The key to improving the disease or climate resistance of future crops might lie in the DNA of plant species that largely disappeared during the industrial revolution.
Mr Redden said each village used to have their own unique species of wheat or rice before massive corporations started offering the same seeds to every farmer.
“In the previous century, breeders kept their own collections of diverse material from around the world,” he said.
“The breeders were concentrating mainly on their new collections and the original seeds took a backseat.
“They were not always kept in the best condition and there was always a risk of losing them.
“Having an official Australian genebank was seen as a big advantage.”
Mr Redden started with the Department of Natural Resources and Environment in 2001 as curator of the Australian Temperate Field Crops Collection.
He retired in December.
Mr Redden said his role involved bringing in varieties and genetic material that was not yet available in Australia.
“Then we had to usually increase the seeds because often times only small amounts came through quarantine,” he said.
The centre used to cultivate the imported plants but only a few seeds from each generation could be inspected for disease and put in the collection.
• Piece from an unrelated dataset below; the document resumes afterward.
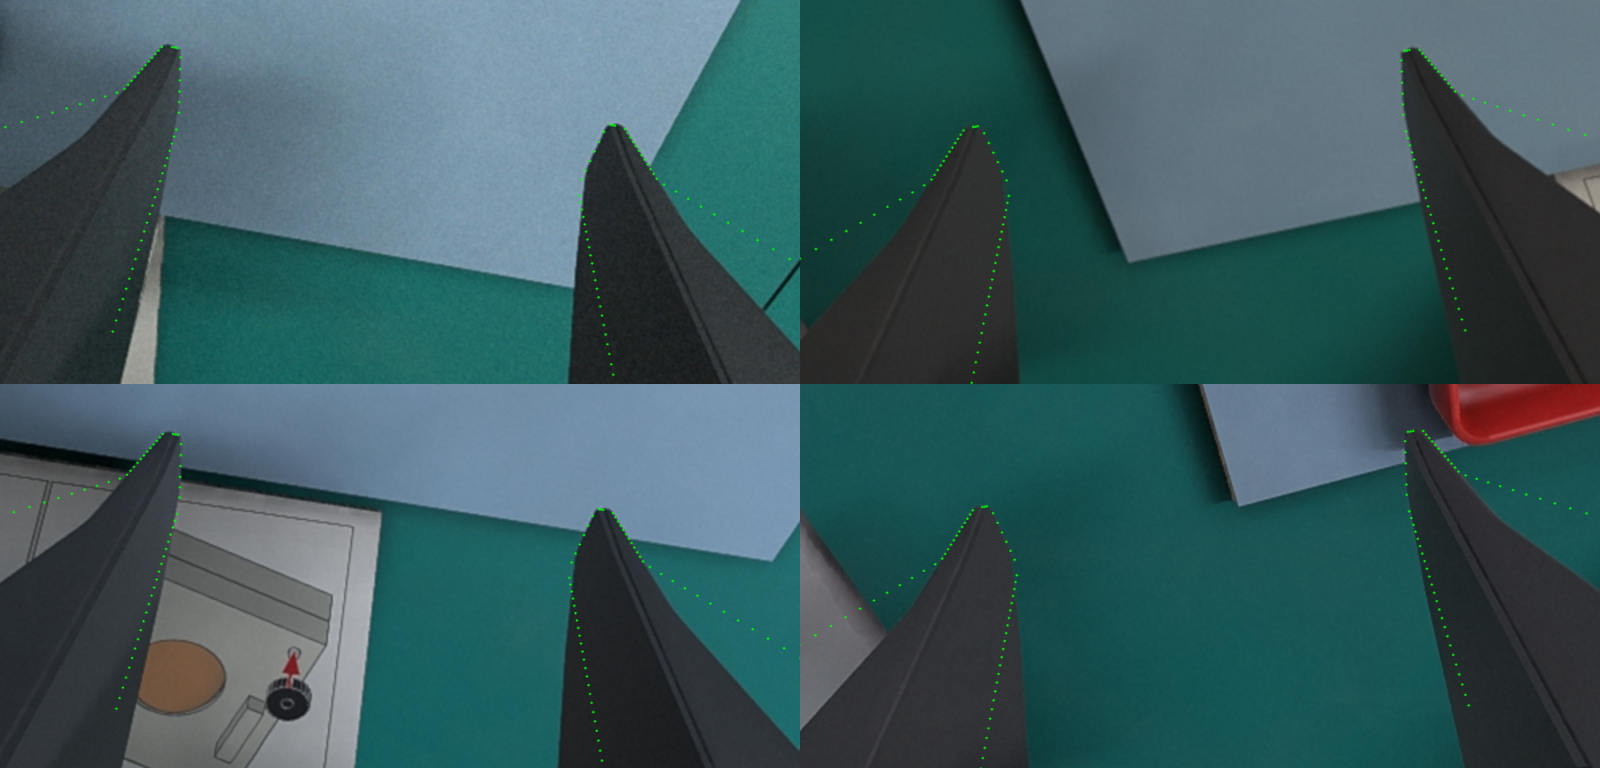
Mr Redden said one of his most memorable moments in the job was the first Australian deposit of genetic resources into the ‘Doomsday Vault’ in Svalbard, Norway in 2011.
Mr Redden said the complex was built near the arctic circle so low temperatures could preserve the seeds.
The vault's growing collection contains samples from a third of the world's most important food-crop varieties – about 400,000 samples.
Mr Redden was then part of a second trip to the vault in 2014.
He said he would use his time in retirement to research how crops evolved on separate continents.